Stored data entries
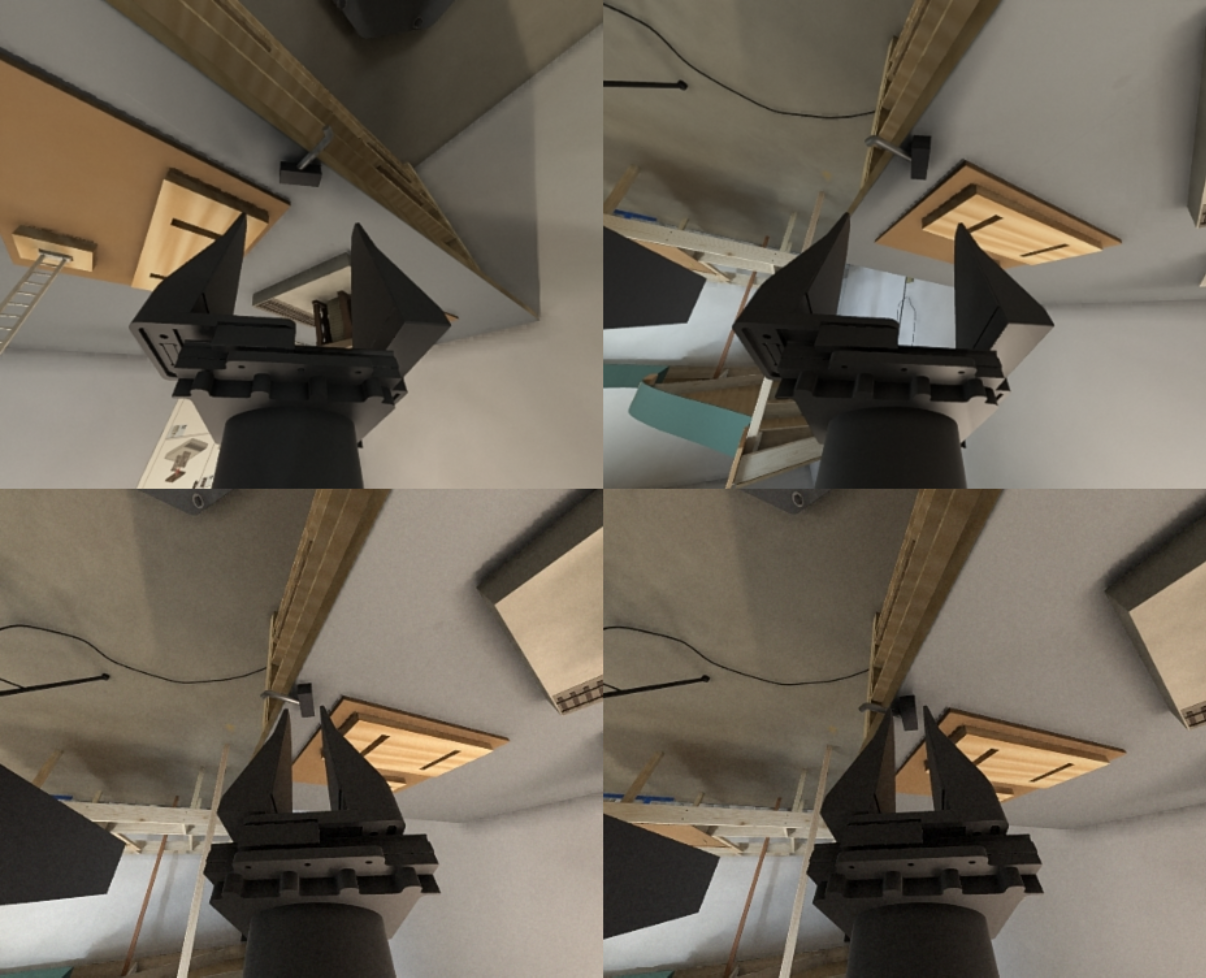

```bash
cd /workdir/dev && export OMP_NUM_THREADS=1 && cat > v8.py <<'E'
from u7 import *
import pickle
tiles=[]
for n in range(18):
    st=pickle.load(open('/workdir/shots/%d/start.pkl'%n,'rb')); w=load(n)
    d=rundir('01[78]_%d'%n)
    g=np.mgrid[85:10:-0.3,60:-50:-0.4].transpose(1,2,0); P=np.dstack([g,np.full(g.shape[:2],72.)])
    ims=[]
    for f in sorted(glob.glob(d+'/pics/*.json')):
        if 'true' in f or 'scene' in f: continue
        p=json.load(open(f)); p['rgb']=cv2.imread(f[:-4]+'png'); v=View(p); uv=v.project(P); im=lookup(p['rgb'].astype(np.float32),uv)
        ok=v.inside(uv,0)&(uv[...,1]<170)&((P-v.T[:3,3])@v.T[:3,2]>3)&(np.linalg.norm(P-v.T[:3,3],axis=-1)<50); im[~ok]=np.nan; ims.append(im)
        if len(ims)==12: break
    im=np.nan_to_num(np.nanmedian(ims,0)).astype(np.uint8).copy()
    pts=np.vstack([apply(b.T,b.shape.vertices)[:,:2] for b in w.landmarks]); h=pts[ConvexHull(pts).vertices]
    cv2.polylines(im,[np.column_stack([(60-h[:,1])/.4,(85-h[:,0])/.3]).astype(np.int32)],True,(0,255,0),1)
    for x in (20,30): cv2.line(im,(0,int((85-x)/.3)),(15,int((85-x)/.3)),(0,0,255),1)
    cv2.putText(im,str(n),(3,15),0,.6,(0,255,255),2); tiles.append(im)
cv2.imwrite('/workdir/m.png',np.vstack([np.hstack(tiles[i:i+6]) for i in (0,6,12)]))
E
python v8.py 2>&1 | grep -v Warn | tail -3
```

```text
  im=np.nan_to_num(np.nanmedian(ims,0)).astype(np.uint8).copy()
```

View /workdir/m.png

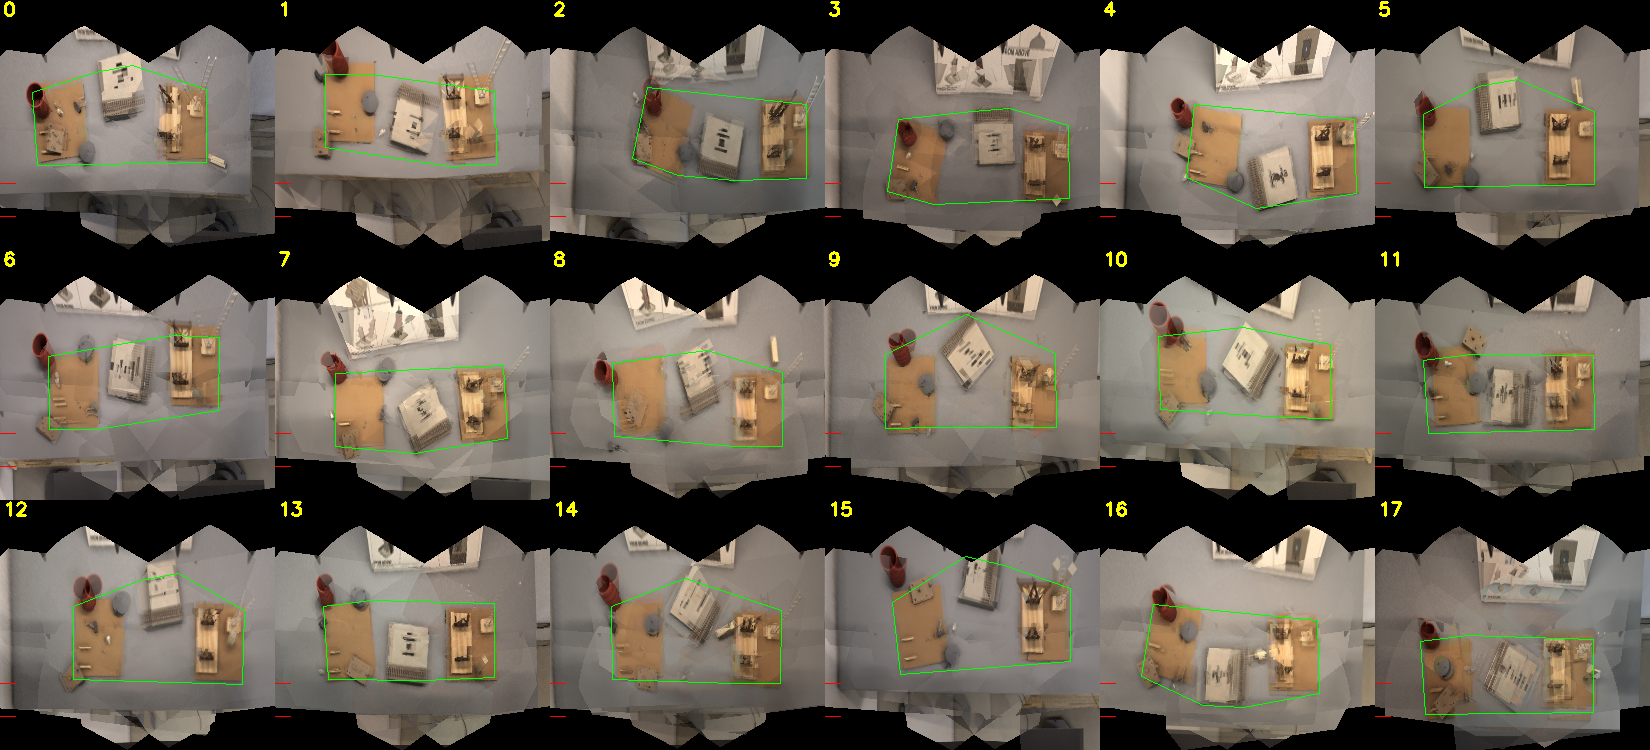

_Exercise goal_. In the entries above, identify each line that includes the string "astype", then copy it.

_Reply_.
        p=json.load(open(f)); p['rgb']=cv2.imread(f[:-4]+'png'); v=View(p); uv=v.project(P); im=lookup(p['rgb'].astype(np.float32),uv)
    im=np.nan_to_num(np.nanmedian(ims,0)).astype(np.uint8).copy()
    cv2.polylines(im,[np.column_stack([(60-h[:,1])/.4,(85-h[:,0])/.3]).astype(np.int32)],True,(0,255,0),1)
  im=np.nan_to_num(np.nanmedian(ims,0)).astype(np.uint8).copy()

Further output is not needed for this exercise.